Posted by Jeff Allred (he/him/his) on

In “Sex in Public”, by Lauren Berlant and Michael Warner, the authors discuss how queer culture can survive and promote itself in a world of heteronormativity. The process described here reminds me of Louis Althusser’s idea of reproduction, in which “every social formation must reproduce the[…]existing relations of production”(Althusser 1336), meaning that an ideology must have a way of interpellating new subjects in order to survive. However, unlike Althusser, Berlant and Warner describe a situation in which a counter-hegemonic culture attempts to reproduce and survive.

Fittingly, the authors tell us of current (and by current I mean about 2o years ago) politics regarding queer institutions: “senators such as Ted Kennedy and Jesse Helms support amendments that refuse federal funds to organizations that ‘promote[…]sadomasochism, homo-eroticism, the sexual exploitation of children, or any individuals engaged in sexual intercourse'”(Berlant and Warner 2602). Althusser tells us that ideology is primarily promoted through the ISAs, which, in general, reproduce the mindset needed to support the current hegemony without the need of force. By attempting to cut off the institutions that would promote the “queer ideology”, these senators are attempting to cut off queer culture’s ability to reproduce itself, and therefore reduce its power. The zoning laws described in this essay do this by reducing the amount of physical space devoted to queer culture and, furthermore, put this “ideology” in a negative and degrading light.

Berlant and Warner’s idea of privatization of intimacy also does this, not only to those who are queer, but also heterosexual couples as well. It makes “sex seem irrelevant or merely personal, heteronormative conventions of intimacy block the building of nonnormative or explicit public sexual cultures.”(Berlant and Warner 2604). By keeping heteronormative institutions and practices in place, and attempting to remove individualized accounts of sexuality from the public sphere, heteronormativity becomes the only acceptable version of sexual life, to the point where even heterosexual couples must hide the fact that they enjoy using vibrators (Berlant and Warner 2614).
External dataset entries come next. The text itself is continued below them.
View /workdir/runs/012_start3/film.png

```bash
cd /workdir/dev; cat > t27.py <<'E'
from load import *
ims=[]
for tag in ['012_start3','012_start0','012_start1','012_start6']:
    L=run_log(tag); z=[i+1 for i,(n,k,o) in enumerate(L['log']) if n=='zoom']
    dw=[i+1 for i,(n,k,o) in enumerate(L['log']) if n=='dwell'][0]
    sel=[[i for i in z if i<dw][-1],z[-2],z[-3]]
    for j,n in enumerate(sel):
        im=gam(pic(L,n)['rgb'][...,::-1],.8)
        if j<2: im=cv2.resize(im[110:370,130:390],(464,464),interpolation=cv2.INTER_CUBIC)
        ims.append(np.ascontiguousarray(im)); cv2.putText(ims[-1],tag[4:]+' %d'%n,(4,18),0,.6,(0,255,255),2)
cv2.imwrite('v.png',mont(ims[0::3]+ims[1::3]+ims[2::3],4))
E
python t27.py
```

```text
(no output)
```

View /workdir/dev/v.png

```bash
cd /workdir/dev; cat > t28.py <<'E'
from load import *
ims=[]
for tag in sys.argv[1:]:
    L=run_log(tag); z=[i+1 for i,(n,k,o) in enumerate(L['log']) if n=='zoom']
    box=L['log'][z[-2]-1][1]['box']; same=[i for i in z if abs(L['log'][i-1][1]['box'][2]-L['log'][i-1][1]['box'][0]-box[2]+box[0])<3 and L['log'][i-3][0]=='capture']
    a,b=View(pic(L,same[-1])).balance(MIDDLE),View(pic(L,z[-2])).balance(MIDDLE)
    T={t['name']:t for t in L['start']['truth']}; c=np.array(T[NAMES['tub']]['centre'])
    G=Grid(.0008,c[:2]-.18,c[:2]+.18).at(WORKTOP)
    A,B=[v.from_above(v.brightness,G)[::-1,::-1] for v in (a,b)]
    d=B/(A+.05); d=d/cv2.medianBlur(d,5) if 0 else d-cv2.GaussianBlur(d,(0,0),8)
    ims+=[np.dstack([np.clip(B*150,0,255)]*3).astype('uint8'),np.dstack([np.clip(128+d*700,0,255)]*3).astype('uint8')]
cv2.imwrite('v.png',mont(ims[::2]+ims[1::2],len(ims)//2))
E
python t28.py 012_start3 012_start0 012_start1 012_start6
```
Even powerful ISAs, such as the media, are criticized for discussing problems within heterosexual culture. The problems within heterosexual relationships are often discussed on talk shows and in journalism. Even though these mediums rarely state the problem to be heteronormative culture, there is still a backlash against publicizing the problems within these relationships: “‘We’ve forgotten that civilization depends on keeping some of this stuff under wraps,’ he [William Bennett] said”(Berlant and Warner 2607). “Civilization”, in Bennett’s sense here, seems to be upheld by hiding the fact that heteronormativity produces public problems that many people suffer from, rather than issues that only a few, abnormal individuals face. Heteronormative culture is promoted in part by hiding the problems and cracks within it, creating dissatisfaction for both heterosexual and queer people.

Like I said in the first paragraph, ideology and the public’s relationship to it must be reproduced in order to survive. In “Sex in Public”, Berlant and Warner call this “world-making”, in which “Making a queer world has required the development of kinds of intimacy that bear no necessary relation to domestic space, to kinship, to the couple form, to property, or to the nation. These intimacies do bear a necessary relation to a counter public- an indefinitely accessible world conscious of its subordinate relation”(Berlant and Warner 2609). Traditional ISAs, in Althusser’s sense, are found in physical, relatively permanent space. Churches, schools, even media all inhabit physical, well-frequented places in which they can encounter the public. Beyond the physical, common and well-acknowledged social practices, such as paying taxes or getting divorced, further promote heteronormativity. These long-standing institutions and practices help to instill a social memory of of the dominant sexual practices and ideas, which in turn reproduce them. The laws and political actions against queer culture mentioned earlier attempt to erase the social memory of queer practices.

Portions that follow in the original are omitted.